IRA Conversion Fact Sheet

The best and worst candidates for this maneuver, and details on how it works.

Investors of all income levels are now able to convert their traditional IRA assets to Roth IRAs as of the beginning of this year. The opportunity to take tax-free withdrawals on IRA investments certainly holds appeal, but a conversion isn't for everyone. Investors should check with a tax specialist to ensure that they've considered the ramifications--including the potential tax liability--before converting.

Here are some common questions related to IRA conversions, along with the answers.

What's changing in 2010?

Two things. First, income limits on conversions have been lifted, so now anyone can convert from a traditional IRA to a Roth. Second, those who convert in 2010 will be able to spread the taxes associated with the conversion over two years--2011 and 2012.

Is the change permanent or only for 2010?

Income limits are permanently lifted beginning in 2010. However, the special tax treatment (splitting the tax hit over 2011 and 2012) is available only for conversions made in 2010.

What are the benefits of converting?

There are two key benefits. First, Roths offer tax-free withdrawals in retirement, whereas withdrawals from traditional IRAs are taxed as ordinary income. Second, Roths don't require you to take distributions during retirement, so if you don't need the money you can let the assets accumulate for your heirs.

Who is a good candidate for conversion?

In general, younger people are better candidates for conversion than are older investors who are close to retirement or already retired. Those who have the cash on hand to pay the taxes associated with the conversion are also much better candidates for conversion than those who will need to tap the IRA assets to pay the tax. Investors who have a lot of assets in traditional 401(k)s and IRAs may also benefit from a conversion because it will diversify the tax treatment of their in-retirement withdrawals. This article details who might be a prime candidate for conversion and Morningstar's IRA Calculator can help you crunch some numbers.

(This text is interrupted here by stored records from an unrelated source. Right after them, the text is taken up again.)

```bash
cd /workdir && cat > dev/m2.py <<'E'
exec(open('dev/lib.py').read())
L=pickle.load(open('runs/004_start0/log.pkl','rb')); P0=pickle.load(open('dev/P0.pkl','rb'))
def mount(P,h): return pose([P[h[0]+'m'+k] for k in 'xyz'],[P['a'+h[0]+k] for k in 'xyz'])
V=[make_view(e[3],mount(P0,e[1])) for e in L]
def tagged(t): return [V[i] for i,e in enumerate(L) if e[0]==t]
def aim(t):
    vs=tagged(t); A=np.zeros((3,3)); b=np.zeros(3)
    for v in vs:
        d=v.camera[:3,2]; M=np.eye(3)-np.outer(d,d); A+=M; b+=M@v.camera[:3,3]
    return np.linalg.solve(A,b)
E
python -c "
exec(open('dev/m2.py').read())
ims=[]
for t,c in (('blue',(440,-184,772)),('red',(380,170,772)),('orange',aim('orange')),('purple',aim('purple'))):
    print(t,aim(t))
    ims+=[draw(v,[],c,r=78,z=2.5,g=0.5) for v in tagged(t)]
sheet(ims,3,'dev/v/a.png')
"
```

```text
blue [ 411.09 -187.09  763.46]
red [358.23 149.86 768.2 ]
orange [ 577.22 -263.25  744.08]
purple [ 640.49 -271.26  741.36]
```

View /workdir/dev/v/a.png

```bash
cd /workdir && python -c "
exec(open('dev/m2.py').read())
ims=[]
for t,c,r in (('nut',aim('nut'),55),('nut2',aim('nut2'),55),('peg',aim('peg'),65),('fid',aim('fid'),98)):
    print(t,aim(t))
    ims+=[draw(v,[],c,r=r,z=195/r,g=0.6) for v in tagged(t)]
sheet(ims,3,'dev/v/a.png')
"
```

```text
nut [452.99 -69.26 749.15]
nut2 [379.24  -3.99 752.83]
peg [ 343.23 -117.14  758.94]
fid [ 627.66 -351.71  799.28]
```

Who should think twice about converting?

A conversion will tend to be less attractive for older investors who are well into retirement; they won't have the chance to recoup the tax hit. Conversions are also usually a bad idea if tapping the IRA assets is the only way to pay conversion-related taxes. Finally, conversions won't generally make sense for those who haven't saved much for retirement and will therefore be in a lower tax bracket in retirement than they are now. This article discusses who should think twice about converting.

Are the income limits for starting a Roth from scratch going away in 2010, or is conversion the path for investors whose income is over the limit?

The income limits to open a Roth IRA are still in place; individuals with incomes of more than $120,000 who can also contribute to a company retirement plan can't open a Roth; the threshold goes up to $177,000 for married couples filing jointly. However, individuals whose incomes are over those limits can take a backdoor way into a Roth, opening a traditional nondeductible IRA, then converting soon thereafter. They'd owe taxes on any investment earnings at the time of the conversion. This strategy doesn't make sense, however, for those with substantial traditional deductible IRA assets because the taxes associated with the conversion will be based on the breakdown between deductible and nondeductible contributions in the IRA. Check with a tax advisor before opening a "backdoor IRA" because some advisors are concerned that Congress could close this loophole.

Can I roll over a regular 401(k) into a Roth IRA directly?

Yes, assuming you no longer work for the company where you amassed the 401(k). In this case, the rollover functions almost exactly like a conversion; you'll owe taxes on your deductible contributions and investment earnings at the time you convert.

Will I owe taxes because of the conversion?

It depends. If you've made only nondeductible contributions and you don't have any investment earnings in the account, you won't owe taxes upon conversion. If, however, your IRA consists of deductible contributions, rollover assets from a traditional 401(k), and investment earnings--or some combination thereof--you'll owe taxes when you convert.


Should I worry about what the conversion will do to my reportable income (namely, pushing me into a higher tax bracket)?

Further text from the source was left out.